马毅现在后悔了,后悔的肠子都青了,早知道他就不应该拿这画来戏弄仲修远,更不应该拿这画和李牧来赌。
这画要是就这样让李牧这楞头青给糟蹋了,他非得心痛死不可。
李牧完全没理他,拿了杯子给自己倒了酒,便开始吃起了饭。
一顿饭吃下来,听着旁边墙壁上扒拉着的马毅的哀嚎,李牧这饭吃得是格外的香。
李牧等人吃完饭,金钱钱这才拉着他叔,把他硬从墙上扒拉了下来,拉到了对面鸿叔家那屋子里。

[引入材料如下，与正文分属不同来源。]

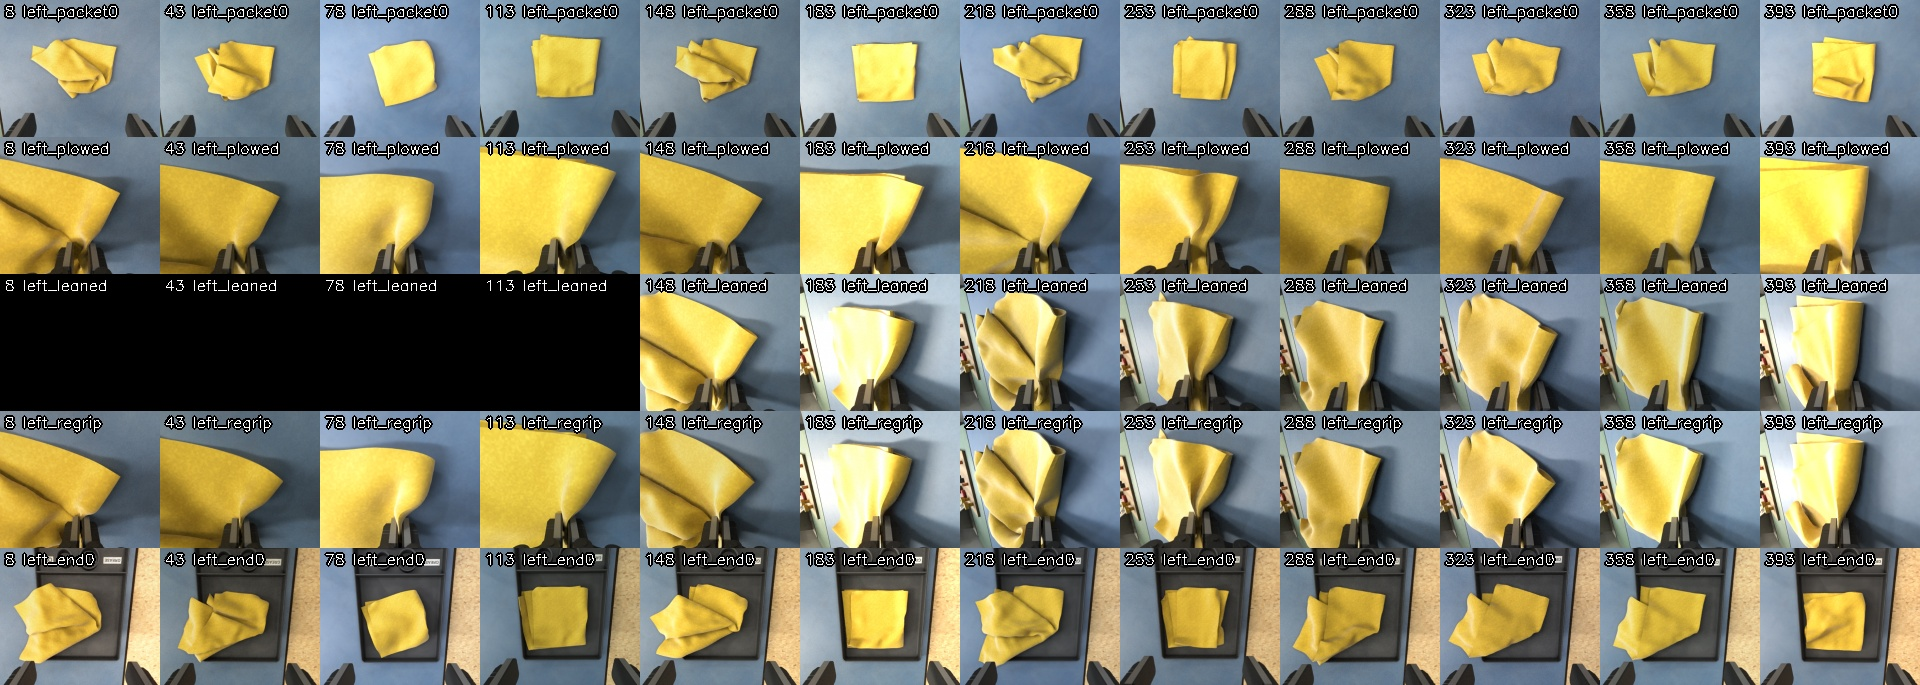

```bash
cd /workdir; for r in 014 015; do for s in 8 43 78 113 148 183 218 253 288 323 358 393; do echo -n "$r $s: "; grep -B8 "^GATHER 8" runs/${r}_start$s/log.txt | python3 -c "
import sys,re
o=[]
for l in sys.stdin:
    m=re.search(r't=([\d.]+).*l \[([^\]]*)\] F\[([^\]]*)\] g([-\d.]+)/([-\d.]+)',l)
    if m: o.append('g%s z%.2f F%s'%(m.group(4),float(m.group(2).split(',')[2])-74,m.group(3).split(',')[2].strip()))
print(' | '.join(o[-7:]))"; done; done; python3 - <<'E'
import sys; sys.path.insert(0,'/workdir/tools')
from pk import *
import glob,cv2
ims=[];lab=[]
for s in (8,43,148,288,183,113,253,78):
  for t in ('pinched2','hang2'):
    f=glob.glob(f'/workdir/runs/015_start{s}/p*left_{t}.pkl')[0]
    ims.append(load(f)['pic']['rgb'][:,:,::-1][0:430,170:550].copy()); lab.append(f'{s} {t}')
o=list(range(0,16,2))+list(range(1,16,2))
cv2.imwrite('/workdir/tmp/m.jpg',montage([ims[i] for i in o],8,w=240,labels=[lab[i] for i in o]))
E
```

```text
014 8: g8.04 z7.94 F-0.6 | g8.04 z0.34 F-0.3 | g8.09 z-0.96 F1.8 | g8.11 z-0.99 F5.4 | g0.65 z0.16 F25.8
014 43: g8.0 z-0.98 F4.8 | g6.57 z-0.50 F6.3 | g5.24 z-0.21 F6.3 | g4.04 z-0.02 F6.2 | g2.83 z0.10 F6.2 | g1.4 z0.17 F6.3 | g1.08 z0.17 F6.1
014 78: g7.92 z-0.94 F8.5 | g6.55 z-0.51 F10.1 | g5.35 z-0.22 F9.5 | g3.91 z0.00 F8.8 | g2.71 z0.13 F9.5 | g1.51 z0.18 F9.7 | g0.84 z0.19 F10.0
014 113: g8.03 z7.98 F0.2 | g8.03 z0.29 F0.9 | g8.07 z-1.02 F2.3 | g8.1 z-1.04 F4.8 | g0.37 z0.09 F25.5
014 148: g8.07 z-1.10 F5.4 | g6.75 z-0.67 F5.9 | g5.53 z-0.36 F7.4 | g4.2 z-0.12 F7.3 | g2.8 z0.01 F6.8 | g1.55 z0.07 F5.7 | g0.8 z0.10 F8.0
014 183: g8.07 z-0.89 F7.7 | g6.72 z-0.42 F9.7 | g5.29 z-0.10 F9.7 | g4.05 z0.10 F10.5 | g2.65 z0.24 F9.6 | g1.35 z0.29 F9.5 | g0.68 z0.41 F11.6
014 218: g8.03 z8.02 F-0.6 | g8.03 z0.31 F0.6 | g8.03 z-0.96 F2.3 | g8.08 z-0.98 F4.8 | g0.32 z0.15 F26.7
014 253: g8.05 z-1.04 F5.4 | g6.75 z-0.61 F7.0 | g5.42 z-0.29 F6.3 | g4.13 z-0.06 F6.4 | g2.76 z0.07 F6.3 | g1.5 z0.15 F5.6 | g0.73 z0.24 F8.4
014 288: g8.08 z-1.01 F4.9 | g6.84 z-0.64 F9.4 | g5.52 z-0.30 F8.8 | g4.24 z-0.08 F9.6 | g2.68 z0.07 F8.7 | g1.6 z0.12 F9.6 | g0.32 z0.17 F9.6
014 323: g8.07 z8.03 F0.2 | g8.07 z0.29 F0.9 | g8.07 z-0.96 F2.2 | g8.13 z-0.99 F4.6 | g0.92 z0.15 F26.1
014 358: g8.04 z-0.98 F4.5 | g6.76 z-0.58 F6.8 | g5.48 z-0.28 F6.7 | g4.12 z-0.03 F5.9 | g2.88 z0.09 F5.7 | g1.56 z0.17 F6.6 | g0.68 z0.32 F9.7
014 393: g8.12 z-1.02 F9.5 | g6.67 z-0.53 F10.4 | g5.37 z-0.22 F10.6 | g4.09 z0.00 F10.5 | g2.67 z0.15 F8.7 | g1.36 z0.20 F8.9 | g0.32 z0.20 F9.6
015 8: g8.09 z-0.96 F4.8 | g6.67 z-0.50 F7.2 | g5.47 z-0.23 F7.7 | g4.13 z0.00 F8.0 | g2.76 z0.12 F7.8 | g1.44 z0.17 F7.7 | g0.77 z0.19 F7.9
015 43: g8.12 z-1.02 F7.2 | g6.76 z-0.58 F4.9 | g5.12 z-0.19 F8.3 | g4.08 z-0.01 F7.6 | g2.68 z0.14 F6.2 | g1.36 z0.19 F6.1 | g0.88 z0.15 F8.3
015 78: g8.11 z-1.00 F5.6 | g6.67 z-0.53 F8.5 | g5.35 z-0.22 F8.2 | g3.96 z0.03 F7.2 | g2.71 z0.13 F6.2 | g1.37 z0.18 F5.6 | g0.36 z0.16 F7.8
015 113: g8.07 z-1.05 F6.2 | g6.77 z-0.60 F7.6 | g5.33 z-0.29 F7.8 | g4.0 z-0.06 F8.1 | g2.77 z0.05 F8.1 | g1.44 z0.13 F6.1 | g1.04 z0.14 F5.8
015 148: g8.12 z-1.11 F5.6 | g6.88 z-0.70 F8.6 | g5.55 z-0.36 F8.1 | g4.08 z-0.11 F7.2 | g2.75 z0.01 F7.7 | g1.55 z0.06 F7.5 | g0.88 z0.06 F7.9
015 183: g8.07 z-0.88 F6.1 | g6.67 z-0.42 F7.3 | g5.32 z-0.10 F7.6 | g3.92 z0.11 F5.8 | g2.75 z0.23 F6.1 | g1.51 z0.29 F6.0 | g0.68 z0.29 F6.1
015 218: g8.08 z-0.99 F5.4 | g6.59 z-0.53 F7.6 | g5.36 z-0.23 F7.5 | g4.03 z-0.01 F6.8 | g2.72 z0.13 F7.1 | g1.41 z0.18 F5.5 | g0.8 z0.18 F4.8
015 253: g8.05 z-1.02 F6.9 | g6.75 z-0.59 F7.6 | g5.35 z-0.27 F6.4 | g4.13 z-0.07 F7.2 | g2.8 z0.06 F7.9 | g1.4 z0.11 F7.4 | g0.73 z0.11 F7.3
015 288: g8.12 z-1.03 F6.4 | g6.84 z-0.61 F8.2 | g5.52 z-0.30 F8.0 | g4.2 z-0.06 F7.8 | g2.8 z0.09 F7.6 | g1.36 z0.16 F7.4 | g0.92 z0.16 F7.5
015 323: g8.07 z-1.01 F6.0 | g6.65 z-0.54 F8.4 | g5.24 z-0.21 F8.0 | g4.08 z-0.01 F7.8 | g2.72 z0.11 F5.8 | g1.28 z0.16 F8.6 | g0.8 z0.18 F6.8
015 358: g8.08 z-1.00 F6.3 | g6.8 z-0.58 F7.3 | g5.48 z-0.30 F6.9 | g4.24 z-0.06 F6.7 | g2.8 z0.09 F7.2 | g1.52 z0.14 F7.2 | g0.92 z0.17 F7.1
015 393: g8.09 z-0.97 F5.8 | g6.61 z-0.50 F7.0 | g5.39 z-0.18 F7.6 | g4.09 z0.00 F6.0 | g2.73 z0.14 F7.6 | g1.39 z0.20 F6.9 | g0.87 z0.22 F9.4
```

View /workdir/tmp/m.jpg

看着心痛万分双眼猩红的马毅被金钱钱硬拉走,仲修远莫名的都有些心疼他了,“你莫要再欺负他了,你要是把他弄哭了,那石老板得跟你急。”
002.
已经洗漱完正往屋内走去的李牧听了仲修远这话,回头看了他一眼,想了想后决定,这画还是在挂它个两个月吧。
他原本是准备就这样挂上个一两天,把这马毅气死算了的,不过如今仲修远都替他开口了,那还是继续挂着吧!
仲修远见李牧回了屋,他也跟着李牧进了卧室,关了门之后,三人褪去外衣,并排躺在了床上。
本来李牧是想让允儿去跟仲漫路睡的,但是他夜里会睡不着。无视允儿打地铺的提议,李牧把他带到自己房里,让他睡在自己和仲修远的身边。
在他家的这床虽然已经有些年代,但是这床还挺大,三个人睡虽然有一点挤,但也睡得下。
躺在床上,仲修远一时间却没什么睡意,替允儿拉了拉被子盖住他的肚子之后,仲修远和李牧说话。
“我听秦老爷说他似乎也是个人物,你可不要把他逼急了。”仲修远提醒道。
这人的具体身份,他们已经从允儿的口中听说过,虽然李牧现在和他是打不上什么交道,不过到底还是要小心谨慎对待些。
原本正准备睡觉的李牧听了仲修远这话,只抬眸看了他一眼,却完全没有准备开口。
仲修远等了片刻,没等来李牧的回答,有些惊讶地打量着李牧,却见李牧已经闭上眼睛装睡。
他微有些惊讶,李牧虽然话少,现在这却明显是不想说话的态度。
李牧不想说话,为什么?
他生气了?
仲修远有些莫名其妙,好好的李牧为什么生气不理他了?
“你生气了?”仲修远问道。
“没有。”李牧依旧闭着眼睛。
听着李牧的回答,仲修远确定了李牧就是生气了,他不是没听见只是不想和他说话。
可为什么?
仲修远仔细想了想下午发生的事情,在李牧和那马毅赌棋之前李牧都好好的。赌棋李牧赢了,他显然不可能为此不高兴,那就是之后的事情了。